We meet up with our (1) shadow side, (2) our ego, or (3) our early or any past experience (the realm of transference). However, we might also act from (4) our authentic self, the self that shows and receives the five A’s; we engage in you-and-I relating.
Negatively, the shadow refers to the unacceptable impulses we have repressed in ourselves but see so disturbingly in others. Positively, the shadow consists of the gifts/talents/virtues that we disavow in ourselves and admire so much in others.
We may find that our entitled arrogant ego has been activated by someone’s behavior toward us.
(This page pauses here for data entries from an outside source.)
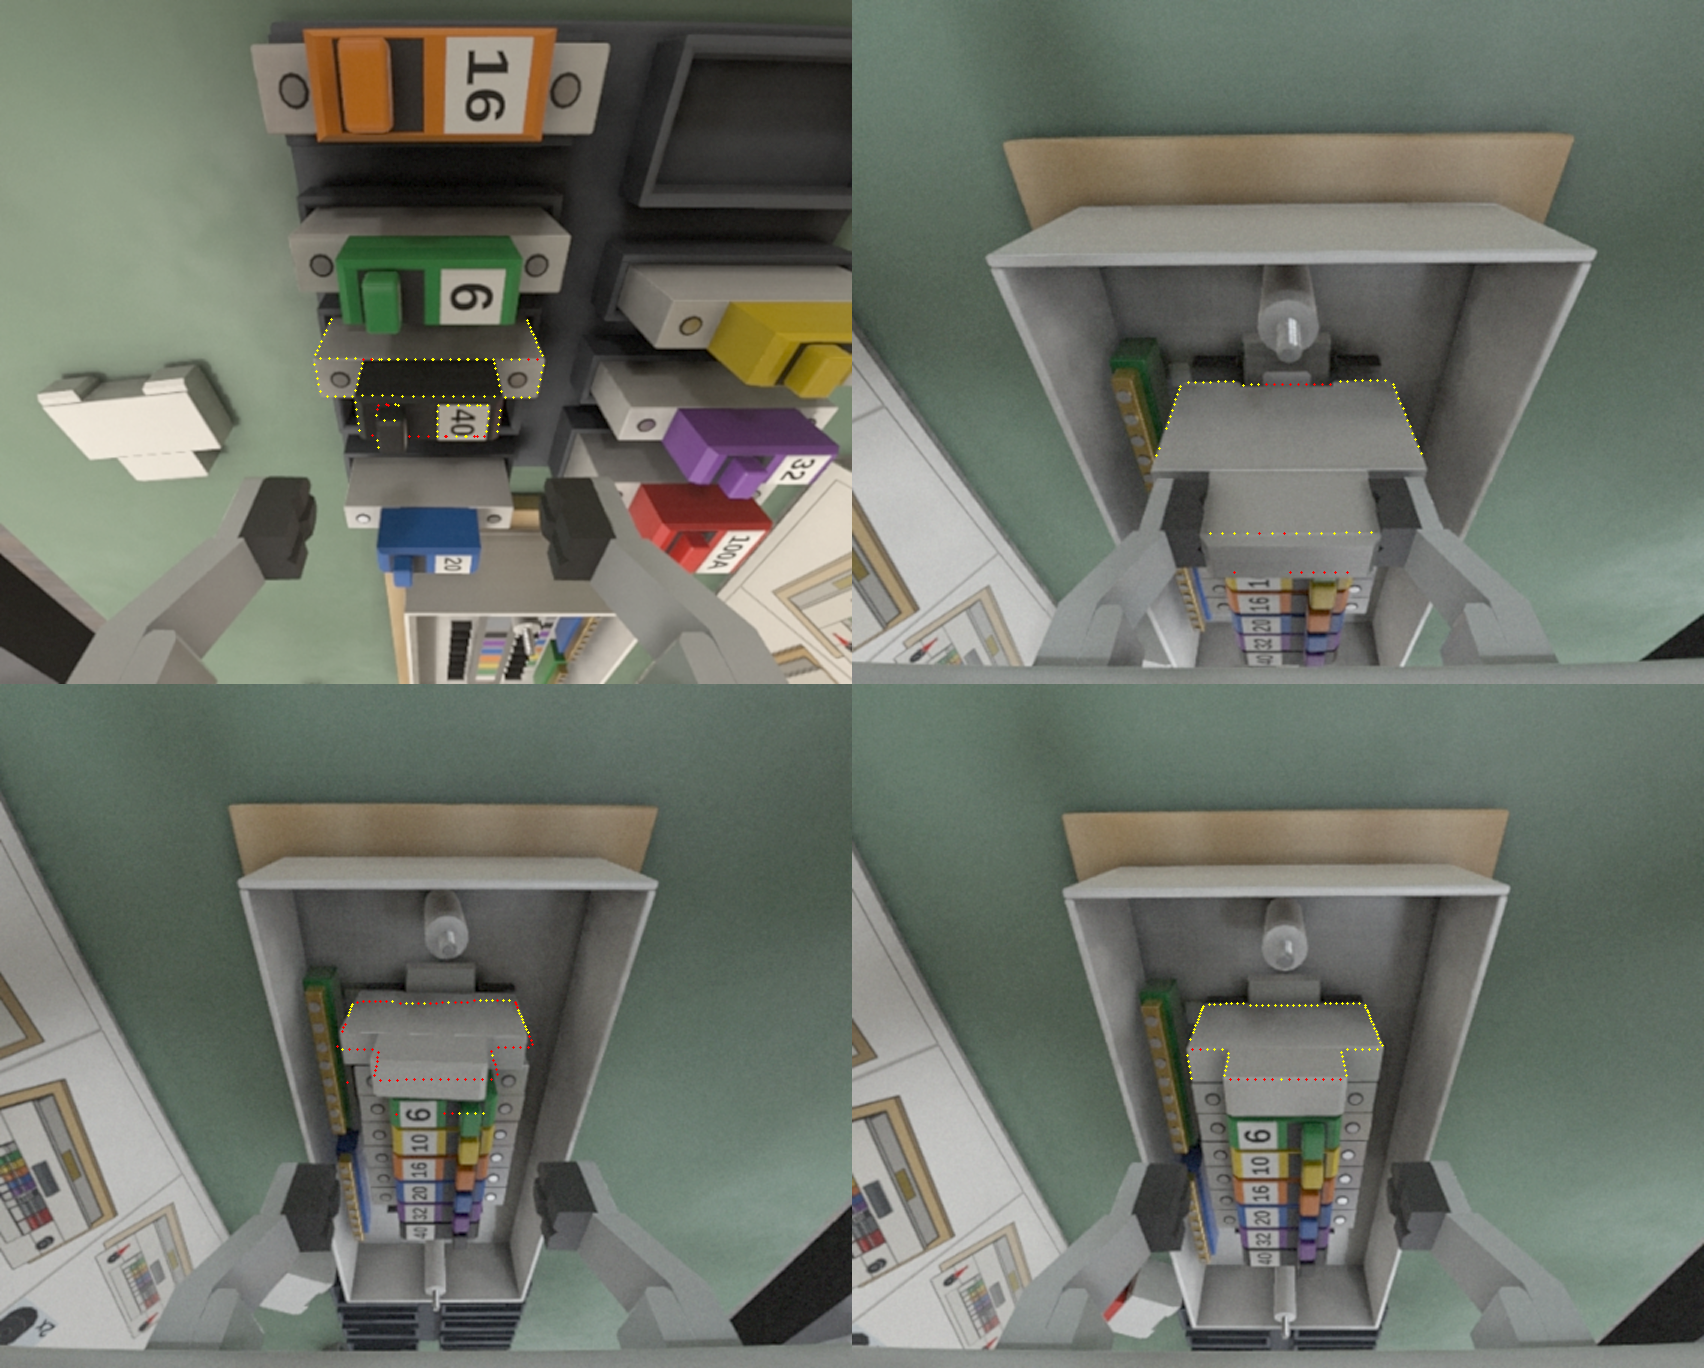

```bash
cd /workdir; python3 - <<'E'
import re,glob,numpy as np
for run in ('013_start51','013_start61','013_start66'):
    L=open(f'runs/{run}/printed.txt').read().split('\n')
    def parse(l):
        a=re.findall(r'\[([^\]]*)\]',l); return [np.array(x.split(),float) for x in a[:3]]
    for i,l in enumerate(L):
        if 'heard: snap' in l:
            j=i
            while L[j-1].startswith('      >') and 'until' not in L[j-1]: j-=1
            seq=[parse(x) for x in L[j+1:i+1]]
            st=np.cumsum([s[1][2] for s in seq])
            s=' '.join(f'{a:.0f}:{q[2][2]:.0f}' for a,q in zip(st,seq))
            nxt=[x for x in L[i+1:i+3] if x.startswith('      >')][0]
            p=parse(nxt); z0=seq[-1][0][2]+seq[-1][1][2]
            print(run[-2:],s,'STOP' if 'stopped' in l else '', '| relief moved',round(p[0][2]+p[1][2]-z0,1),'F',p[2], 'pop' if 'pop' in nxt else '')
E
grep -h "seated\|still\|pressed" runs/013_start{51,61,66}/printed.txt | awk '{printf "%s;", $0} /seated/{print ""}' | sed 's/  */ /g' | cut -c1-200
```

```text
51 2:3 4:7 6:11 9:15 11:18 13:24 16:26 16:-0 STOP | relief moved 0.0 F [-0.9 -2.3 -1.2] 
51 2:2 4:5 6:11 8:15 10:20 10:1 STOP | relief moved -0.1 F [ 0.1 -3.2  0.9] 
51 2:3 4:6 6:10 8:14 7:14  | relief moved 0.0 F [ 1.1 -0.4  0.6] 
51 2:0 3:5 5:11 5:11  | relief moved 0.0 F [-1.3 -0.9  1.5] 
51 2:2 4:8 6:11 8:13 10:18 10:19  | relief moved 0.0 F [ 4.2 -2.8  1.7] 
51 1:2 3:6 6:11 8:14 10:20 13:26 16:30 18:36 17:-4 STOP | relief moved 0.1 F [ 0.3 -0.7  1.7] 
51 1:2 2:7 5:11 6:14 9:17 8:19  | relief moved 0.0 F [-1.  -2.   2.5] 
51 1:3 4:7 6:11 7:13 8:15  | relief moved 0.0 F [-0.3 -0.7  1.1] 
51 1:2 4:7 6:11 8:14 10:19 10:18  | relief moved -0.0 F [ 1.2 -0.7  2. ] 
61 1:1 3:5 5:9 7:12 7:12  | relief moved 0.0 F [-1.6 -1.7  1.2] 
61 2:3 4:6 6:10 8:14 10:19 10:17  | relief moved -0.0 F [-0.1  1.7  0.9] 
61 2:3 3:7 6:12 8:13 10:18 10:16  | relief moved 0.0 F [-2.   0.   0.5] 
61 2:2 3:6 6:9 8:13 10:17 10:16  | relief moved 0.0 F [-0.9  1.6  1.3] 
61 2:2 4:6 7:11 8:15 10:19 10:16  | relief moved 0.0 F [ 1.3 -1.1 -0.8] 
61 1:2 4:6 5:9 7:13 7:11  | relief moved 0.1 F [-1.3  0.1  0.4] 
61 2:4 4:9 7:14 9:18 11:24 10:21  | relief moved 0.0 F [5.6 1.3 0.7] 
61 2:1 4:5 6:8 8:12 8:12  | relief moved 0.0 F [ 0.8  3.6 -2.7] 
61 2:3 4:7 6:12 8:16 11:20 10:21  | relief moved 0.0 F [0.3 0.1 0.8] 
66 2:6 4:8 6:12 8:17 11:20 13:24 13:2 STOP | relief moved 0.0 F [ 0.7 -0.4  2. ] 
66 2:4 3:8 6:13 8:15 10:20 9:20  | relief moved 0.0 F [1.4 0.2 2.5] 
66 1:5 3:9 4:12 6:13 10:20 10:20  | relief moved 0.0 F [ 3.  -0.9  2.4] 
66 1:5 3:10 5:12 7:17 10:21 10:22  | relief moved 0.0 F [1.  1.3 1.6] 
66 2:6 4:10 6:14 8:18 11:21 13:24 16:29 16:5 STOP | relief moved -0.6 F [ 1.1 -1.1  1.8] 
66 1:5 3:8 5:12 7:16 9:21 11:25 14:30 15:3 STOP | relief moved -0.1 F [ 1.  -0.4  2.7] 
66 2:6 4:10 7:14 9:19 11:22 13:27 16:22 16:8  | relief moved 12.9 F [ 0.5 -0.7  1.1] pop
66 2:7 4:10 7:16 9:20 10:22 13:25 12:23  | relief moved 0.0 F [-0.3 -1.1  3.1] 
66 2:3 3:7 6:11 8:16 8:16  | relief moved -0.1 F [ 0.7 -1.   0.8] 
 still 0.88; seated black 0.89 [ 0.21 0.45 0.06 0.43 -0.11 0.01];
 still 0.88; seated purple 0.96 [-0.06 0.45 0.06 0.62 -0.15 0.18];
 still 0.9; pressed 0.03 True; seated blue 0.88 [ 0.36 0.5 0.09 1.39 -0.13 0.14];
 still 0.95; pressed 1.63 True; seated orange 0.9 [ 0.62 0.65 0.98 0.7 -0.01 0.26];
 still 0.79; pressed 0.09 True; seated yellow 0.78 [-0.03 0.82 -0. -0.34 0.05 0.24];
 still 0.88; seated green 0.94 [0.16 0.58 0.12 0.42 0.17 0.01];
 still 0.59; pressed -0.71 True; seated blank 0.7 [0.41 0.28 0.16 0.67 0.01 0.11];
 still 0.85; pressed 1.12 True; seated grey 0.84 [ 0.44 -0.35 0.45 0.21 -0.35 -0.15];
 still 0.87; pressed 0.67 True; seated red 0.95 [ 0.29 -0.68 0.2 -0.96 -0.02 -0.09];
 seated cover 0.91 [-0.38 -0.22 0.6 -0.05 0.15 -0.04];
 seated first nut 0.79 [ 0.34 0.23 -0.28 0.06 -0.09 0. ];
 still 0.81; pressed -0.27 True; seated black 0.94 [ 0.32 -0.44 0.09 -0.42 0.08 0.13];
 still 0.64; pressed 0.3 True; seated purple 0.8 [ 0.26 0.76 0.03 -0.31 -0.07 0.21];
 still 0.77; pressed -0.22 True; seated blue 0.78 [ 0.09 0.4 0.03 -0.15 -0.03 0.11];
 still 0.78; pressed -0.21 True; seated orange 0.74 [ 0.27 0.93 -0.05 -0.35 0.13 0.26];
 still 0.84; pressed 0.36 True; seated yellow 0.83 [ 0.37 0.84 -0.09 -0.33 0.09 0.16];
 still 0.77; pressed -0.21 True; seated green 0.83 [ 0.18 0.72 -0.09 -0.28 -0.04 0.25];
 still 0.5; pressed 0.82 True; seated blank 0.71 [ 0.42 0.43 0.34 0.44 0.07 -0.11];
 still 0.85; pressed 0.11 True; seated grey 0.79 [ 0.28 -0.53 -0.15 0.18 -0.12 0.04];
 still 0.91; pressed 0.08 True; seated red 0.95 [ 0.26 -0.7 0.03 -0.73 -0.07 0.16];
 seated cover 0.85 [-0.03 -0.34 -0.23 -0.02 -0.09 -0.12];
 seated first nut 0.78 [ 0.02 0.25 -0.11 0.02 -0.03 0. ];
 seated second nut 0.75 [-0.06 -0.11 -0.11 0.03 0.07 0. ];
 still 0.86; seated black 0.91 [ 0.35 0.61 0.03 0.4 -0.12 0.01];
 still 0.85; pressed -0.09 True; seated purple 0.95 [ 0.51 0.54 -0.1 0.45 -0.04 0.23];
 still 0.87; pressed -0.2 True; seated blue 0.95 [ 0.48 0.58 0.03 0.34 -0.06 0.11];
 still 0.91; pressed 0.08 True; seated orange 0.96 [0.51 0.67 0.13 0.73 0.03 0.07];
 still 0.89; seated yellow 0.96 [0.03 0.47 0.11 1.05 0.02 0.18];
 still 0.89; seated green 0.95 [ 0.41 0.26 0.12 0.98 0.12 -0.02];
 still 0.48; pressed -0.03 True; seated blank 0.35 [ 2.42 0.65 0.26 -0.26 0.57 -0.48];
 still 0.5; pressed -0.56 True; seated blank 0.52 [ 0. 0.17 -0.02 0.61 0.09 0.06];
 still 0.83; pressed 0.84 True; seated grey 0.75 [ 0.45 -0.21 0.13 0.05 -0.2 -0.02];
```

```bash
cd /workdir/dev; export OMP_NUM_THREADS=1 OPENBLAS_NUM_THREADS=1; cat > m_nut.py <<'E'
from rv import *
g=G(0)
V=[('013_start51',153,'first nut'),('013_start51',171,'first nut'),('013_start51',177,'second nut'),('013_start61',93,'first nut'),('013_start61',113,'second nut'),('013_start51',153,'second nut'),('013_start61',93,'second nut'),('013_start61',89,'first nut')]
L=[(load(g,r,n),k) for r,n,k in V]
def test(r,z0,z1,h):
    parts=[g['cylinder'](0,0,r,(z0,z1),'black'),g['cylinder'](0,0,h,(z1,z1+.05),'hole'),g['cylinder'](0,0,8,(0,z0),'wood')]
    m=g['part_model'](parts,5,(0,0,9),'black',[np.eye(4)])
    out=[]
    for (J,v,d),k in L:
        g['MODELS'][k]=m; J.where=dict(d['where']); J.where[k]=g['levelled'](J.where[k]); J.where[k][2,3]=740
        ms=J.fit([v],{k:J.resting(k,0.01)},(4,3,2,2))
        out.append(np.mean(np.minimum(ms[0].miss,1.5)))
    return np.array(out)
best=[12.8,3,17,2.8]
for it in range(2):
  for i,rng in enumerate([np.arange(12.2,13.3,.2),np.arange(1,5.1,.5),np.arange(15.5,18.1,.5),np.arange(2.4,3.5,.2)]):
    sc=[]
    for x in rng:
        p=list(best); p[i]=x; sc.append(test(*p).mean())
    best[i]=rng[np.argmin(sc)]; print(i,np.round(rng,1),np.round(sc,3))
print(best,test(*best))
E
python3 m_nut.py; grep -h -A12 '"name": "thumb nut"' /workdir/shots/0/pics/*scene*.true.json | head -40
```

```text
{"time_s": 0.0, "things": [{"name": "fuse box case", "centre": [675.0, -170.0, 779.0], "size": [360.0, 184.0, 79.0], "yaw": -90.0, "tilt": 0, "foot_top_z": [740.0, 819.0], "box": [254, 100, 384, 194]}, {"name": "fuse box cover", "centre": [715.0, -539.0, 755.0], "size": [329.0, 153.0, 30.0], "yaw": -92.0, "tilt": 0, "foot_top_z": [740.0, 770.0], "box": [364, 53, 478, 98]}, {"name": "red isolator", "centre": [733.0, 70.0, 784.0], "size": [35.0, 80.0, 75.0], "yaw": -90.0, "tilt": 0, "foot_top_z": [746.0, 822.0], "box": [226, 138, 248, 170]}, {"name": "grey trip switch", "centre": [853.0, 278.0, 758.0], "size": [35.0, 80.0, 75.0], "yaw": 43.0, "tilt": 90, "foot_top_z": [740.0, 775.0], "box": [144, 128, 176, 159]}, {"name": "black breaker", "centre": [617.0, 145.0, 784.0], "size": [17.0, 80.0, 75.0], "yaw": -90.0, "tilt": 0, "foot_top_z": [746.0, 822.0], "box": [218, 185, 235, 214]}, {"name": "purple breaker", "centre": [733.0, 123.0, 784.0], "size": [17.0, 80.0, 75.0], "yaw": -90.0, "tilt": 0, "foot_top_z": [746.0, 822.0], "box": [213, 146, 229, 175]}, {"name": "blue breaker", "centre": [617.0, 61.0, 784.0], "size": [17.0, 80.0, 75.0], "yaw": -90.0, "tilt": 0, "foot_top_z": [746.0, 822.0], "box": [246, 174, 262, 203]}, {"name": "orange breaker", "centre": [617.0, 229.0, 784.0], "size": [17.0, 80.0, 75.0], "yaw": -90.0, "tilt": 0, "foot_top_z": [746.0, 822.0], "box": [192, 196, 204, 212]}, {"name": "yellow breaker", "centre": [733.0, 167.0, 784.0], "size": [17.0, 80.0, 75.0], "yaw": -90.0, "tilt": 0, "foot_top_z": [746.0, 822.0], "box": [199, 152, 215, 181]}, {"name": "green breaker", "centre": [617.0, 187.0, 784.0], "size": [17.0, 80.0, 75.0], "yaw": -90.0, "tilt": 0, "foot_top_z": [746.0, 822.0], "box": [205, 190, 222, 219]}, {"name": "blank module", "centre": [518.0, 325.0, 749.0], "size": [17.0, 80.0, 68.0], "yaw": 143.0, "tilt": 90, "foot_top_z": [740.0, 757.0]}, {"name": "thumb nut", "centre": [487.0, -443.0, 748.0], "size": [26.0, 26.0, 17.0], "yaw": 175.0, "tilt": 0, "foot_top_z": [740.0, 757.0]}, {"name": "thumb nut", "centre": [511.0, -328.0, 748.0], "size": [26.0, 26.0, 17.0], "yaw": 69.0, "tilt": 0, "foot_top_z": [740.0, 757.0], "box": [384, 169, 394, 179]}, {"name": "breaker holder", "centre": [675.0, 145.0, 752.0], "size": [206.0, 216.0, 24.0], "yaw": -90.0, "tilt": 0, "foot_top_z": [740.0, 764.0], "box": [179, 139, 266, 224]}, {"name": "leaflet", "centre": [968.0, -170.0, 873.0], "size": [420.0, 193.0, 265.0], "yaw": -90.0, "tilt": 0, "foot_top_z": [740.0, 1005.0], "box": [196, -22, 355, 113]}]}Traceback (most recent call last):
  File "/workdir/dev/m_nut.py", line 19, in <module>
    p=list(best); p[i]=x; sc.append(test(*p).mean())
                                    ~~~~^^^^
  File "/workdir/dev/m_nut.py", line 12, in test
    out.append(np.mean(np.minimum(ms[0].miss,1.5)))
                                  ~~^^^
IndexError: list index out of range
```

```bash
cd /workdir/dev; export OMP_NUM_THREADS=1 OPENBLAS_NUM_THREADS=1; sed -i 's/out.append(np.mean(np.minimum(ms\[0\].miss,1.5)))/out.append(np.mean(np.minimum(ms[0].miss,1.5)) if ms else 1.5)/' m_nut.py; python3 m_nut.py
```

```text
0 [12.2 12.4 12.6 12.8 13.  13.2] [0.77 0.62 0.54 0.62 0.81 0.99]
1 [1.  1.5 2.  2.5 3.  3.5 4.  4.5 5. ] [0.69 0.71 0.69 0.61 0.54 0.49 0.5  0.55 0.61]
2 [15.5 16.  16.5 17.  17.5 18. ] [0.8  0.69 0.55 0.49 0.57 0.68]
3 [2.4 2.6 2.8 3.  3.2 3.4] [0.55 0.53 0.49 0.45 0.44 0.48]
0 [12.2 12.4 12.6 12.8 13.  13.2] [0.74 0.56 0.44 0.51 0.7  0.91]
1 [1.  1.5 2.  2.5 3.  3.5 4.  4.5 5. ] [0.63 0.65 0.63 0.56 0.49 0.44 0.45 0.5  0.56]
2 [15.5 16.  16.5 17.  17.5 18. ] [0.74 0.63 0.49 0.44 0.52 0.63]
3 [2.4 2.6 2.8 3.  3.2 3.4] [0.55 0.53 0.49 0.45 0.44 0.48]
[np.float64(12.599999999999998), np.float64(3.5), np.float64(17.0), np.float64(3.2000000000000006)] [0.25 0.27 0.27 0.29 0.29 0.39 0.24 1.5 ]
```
This is the autocrat within who demands full control over other people, events, and predicaments.
We may also react to others by transference, in which our early life issues or earlier relationship issues come back to find us through what sounds like our father’s severe or gentle voice, our mother’s or former partner’s warm or too-fleeting embrace.
We work on transference by making the similarity between past and present conscious, admitting the truth of what we have been caught up in, and ceasing to act in ways that make the transference interactions persist.
Not only is the enlightened state in us, so is the unconditional love we so much want to find. In the you-and-I moment, a mutual unconditional love can be released. It is unconditional because it is not conditioned by shadow or ego projection or by transference.
To be open to a full experience breaks the ego’s habit of self-centralizing.
We begin by noticing what we feel. We also notice how much force is in our reaction or in how we feel or show it.
This means listening to ourselves and holding our experience rather than overriding it with defenses or excuses, running from it, blaming others or retal...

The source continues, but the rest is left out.